That evening was the weekly house dance. As always, Bisto claimed Rachel for a number. It was the high spot of the week for her, the only moment when she could talk to Rachel and forget that she was a prefect.
‘Margaret cut games today,’ she began conversationally, as they waltzed slowly round the room, while the pianist thumped out ‘When you and I were Seventeen’.
‘Yes,’ said Rachel, without thinking.
‘Did you know?’ asked Bisto quickly.
Rachel recovered herself. ‘I heard the others talking about it.

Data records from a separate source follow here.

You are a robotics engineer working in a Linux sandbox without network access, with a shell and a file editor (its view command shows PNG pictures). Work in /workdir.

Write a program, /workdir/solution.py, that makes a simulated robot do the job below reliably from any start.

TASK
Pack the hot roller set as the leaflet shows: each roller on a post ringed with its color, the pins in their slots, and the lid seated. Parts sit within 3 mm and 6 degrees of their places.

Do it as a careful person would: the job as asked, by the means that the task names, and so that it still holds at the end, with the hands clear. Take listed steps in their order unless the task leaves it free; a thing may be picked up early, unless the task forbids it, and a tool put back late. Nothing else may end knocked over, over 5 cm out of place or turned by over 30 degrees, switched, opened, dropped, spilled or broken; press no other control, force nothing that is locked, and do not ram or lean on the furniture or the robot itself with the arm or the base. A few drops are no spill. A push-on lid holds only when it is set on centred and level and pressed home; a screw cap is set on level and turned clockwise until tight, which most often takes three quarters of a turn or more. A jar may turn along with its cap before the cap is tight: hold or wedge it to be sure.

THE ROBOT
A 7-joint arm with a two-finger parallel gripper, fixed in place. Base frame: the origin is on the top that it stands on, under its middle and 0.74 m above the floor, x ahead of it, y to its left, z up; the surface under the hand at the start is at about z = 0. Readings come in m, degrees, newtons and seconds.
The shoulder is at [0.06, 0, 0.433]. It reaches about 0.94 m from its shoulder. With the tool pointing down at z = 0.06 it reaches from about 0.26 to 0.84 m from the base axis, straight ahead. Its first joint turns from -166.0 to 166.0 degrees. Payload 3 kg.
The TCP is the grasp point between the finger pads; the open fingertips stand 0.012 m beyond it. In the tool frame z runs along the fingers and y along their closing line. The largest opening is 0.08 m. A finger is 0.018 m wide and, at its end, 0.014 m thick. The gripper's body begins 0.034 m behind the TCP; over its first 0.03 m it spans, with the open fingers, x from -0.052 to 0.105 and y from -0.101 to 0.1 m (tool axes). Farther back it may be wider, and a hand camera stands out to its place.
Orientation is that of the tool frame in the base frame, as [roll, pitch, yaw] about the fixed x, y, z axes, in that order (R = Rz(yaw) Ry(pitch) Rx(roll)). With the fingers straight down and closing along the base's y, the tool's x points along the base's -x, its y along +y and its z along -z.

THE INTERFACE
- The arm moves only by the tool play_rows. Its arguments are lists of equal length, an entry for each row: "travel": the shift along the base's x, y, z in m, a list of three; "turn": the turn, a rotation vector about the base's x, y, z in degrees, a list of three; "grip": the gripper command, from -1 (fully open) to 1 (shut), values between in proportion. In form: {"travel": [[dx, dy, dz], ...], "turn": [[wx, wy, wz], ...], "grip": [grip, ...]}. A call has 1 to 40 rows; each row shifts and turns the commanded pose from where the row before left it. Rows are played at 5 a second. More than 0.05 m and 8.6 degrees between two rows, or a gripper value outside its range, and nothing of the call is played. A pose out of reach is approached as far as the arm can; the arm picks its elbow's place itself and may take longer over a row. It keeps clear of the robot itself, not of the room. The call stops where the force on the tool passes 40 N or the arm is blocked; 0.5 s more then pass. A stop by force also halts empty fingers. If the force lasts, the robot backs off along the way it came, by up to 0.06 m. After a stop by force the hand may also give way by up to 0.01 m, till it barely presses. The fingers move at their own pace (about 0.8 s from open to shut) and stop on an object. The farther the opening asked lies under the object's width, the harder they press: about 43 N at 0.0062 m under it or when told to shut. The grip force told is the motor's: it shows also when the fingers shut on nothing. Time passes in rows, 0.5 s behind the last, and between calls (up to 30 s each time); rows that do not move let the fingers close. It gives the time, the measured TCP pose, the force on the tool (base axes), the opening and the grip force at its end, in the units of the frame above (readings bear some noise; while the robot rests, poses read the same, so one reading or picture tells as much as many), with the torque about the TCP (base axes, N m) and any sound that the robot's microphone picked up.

Did she get into a row?’
‘She’s got P.D. for it tomorrow.’
‘Poor devil!’
‘I’ve got it too,’ said Bisto miserably.
Rachel looked down at her, moved for a moment with sympathy and some of her old tenderness for the faithful, anxious creature.
‘You’ve got it? Oh, lord, Bisto, I suppose Christian will take it out on you.’
‘I suppose so. And you won’t be there. It wasn’t so bad when you were there too, or at least free to meet me afterwards.’
‘Ah, that’s one of the blessings of being a prefect. No P.D.’
‘Do you enjoy being a prefect?’
Rachel felt slightly uncomfortable. Bisto was too much like her conscience. She did enjoy being a prefect. Alas, she enjoyed all the wrong things. The dance came to an end, and Rachel went off to dance with a fellow prefect, thoughtful and a little depressed, remembering with regret the old days of feeding Willy in the stables, strolling in the shrubbery paths, and smoking in the corn bins in the evening.
CHAPTER FIFTEEN
The summer is ended and we are not saved.
JEREMIAH
RACHEL was beginning to be conscious of a split which ran right across her world, like a brown crack in a plate. The garden now became more and more a necessity to her and she visited it almost with a sense of urgency, as though any message it had for her must be sought now or lost for ever. The garden itself was changed. It was very lush, and overgrown with new shoots. There hung over it a rich, rather sickly smell that came from the many fungi growing in the mossy earth, and between the cracks in the boards of the pagoda and bridges. Something of the corruption of Bampfield itself had soaked down into the red earth and was drawn up again in the vapours which wrapped the shrubbery in the early morning and evening during that hot, damp July, as though veiling it from the world’s eyes for some secret and appalling rite.
One afternoon, when Rachel was standing near the boat-house, she noticed that the stern timbers had fallen off the punt, and someone – Margaret presumably – had stacked them neatly against the boat’s side. The fern in the bottom had been recently renewed. After a moment’s hesitation, she stepped in and lay down on it, propping herself on one elbow to read.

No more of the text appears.